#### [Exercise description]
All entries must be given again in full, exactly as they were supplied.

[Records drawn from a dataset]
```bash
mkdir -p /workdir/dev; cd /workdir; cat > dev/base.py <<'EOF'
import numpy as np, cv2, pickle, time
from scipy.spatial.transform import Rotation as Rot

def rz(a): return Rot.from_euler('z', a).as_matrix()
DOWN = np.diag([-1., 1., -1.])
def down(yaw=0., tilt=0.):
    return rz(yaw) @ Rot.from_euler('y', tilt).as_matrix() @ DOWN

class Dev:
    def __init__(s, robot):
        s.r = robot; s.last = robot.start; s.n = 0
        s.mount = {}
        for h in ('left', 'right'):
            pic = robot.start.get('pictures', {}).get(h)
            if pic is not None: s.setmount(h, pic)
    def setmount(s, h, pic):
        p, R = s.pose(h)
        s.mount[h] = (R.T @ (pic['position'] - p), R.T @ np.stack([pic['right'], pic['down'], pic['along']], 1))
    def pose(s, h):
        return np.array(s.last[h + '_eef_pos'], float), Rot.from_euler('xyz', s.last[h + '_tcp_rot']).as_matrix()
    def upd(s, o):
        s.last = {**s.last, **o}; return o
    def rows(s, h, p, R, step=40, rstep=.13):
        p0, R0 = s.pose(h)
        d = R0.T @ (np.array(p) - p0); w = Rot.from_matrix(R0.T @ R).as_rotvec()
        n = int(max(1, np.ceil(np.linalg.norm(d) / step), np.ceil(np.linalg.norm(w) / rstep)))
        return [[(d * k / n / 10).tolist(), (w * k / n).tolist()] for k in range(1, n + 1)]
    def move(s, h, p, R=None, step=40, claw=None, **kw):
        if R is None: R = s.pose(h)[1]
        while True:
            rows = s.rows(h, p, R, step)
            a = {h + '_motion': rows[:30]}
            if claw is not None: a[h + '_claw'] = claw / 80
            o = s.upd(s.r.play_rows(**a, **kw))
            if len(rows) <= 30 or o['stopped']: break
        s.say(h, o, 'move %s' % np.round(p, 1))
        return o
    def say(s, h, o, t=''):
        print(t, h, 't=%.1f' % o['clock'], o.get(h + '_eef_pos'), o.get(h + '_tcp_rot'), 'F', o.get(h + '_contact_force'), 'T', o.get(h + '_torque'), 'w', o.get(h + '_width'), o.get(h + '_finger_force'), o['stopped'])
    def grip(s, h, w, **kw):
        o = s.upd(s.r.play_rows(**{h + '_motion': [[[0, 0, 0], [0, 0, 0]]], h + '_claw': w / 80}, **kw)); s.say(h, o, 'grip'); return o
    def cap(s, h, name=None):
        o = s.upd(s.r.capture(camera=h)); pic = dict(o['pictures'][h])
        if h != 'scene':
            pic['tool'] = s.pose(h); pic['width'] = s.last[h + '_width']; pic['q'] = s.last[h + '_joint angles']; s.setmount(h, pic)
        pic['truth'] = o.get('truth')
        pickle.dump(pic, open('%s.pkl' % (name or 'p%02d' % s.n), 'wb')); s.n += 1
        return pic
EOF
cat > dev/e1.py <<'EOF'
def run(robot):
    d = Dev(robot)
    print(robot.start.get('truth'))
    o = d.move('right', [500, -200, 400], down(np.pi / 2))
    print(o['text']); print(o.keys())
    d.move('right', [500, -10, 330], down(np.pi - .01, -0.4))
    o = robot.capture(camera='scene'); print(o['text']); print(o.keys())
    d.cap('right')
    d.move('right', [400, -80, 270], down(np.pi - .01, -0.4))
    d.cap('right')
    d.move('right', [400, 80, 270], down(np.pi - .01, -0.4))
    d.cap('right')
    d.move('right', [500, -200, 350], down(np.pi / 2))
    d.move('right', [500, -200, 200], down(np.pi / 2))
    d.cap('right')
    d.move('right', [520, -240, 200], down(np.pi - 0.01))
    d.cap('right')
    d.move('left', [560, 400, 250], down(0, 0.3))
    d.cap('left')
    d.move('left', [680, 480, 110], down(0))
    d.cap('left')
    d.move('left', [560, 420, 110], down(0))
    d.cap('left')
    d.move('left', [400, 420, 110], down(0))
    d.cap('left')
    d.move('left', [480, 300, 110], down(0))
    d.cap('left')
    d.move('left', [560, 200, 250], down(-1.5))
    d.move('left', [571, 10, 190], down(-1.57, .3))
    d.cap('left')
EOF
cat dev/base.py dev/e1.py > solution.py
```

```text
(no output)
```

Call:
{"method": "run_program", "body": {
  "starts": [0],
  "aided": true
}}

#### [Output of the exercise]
```bash
mkdir -p /workdir/dev; cd /workdir; cat > dev/base.py <<'EOF'
import numpy as np, cv2, pickle, time
from scipy.spatial.transform import Rotation as Rot

def rz(a): return Rot.from_euler('z', a).as_matrix()
DOWN = np.diag([-1., 1., -1.])
def down(yaw=0., tilt=0.):
    return rz(yaw) @ Rot.from_euler('y', tilt).as_matrix() @ DOWN

class Dev:
    def __init__(s, robot):
        s.r = robot; s.last = robot.start; s.n = 0
        s.mount = {}
        for h in ('left', 'right'):
            pic = robot.start.get('pictures', {}).get(h)
            if pic is not None: s.setmount(h, pic)
    def setmount(s, h, pic):
        p, R = s.pose(h)
        s.mount[h] = (R.T @ (pic['position'] - p), R.T @ np.stack([pic['right'], pic['down'], pic['along']], 1))
    def pose(s, h):
        return np.array(s.last[h + '_eef_pos'], float), Rot.from_euler('xyz', s.last[h + '_tcp_rot']).as_matrix()
    def upd(s, o):
        s.last = {**s.last, **o}; return o
    def rows(s, h, p, R, step=40, rstep=.13):
        p0, R0 = s.pose(h)
        d = R0.T @ (np.array(p) - p0); w = Rot.from_matrix(R0.T @ R).as_rotvec()
        n = int(max(1, np.ceil(np.linalg.norm(d) / step), np.ceil(np.linalg.norm(w) / rstep)))
        return [[(d * k / n / 10).tolist(), (w * k / n).tolist()] for k in range(1, n + 1)]
    def move(s, h, p, R=None, step=40, claw=None, **kw):
        if R is None: R = s.pose(h)[1]
        while True:
            rows = s.rows(h, p, R, step)
            a = {h + '_motion': rows[:30]}
            if claw is not None: a[h + '_claw'] = claw / 80
            o = s.upd(s.r.play_rows(**a, **kw))
            if len(rows) <= 30 or o['stopped']: break
        s.say(h, o, 'move %s' % np.round(p, 1))
        return o
    def say(s, h, o, t=''):
        print(t, h, 't=%.1f' % o['clock'], o.get(h + '_eef_pos'), o.get(h + '_tcp_rot'), 'F', o.get(h + '_contact_force'), 'T', o.get(h + '_torque'), 'w', o.get(h + '_width'), o.get(h + '_finger_force'), o['stopped'])
    def grip(s, h, w, **kw):
        o = s.upd(s.r.play_rows(**{h + '_motion': [[[0, 0, 0], [0, 0, 0]]], h + '_claw': w / 80}, **kw)); s.say(h, o, 'grip'); return o
    def cap(s, h, name=None):
        o = s.upd(s.r.capture(camera=h)); pic = dict(o['pictures'][h])
        if h != 'scene':
            pic['tool'] = s.pose(h); pic['width'] = s.last[h + '_width']; pic['q'] = s.last[h + '_joint angles']; s.setmount(h, pic)
        pic['truth'] = o.get('truth')
        pickle.dump(pic, open('%s.pkl' % (name or 'p%02d' % s.n), 'wb')); s.n += 1
        return pic
EOF
cat > dev/e1.py <<'EOF'
def run(robot):
    d = Dev(robot)
    print(robot.start.get('truth'))
    o = d.move('right', [500, -200, 400], down(np.pi / 2))
    print(o['text']); print(o.keys())
    d.move('right', [500, -10, 330], down(np.pi - .01, -0.4))
    o = robot.capture(camera='scene'); print(o['text']); print(o.keys())
    d.cap('right')
    d.move('right', [400, -80, 270], down(np.pi - .01, -0.4))
    d.cap('right')
    d.move('right', [400, 80, 270], down(np.pi - .01, -0.4))
    d.cap('right')
    d.move('right', [500, -200, 350], down(np.pi / 2))
    d.move('right', [500, -200, 200], down(np.pi / 2))
    d.cap('right')
    d.move('right', [520, -240, 200], down(np.pi - 0.01))
    d.cap('right')
    d.move('left', [560, 400, 250], down(0, 0.3))
    d.cap('left')
    d.move('left', [680, 480, 110], down(0))
    d.cap('left')
    d.move('left', [560, 420, 110], down(0))
    d.cap('left')
    d.move('left', [400, 420, 110], down(0))
    d.cap('left')
    d.move('left', [480, 300, 110], down(0))
    d.cap('left')
    d.move('left', [560, 200, 250], down(-1.5))
    d.move('left', [571, 10, 190], down(-1.57, .3))
    d.cap('left')
EOF
cat dev/base.py dev/e1.py > solution.py
```

```text
(no output)
```

Call:
{"method": "run_program", "body": {
  "starts": [0],
  "aided": true
}}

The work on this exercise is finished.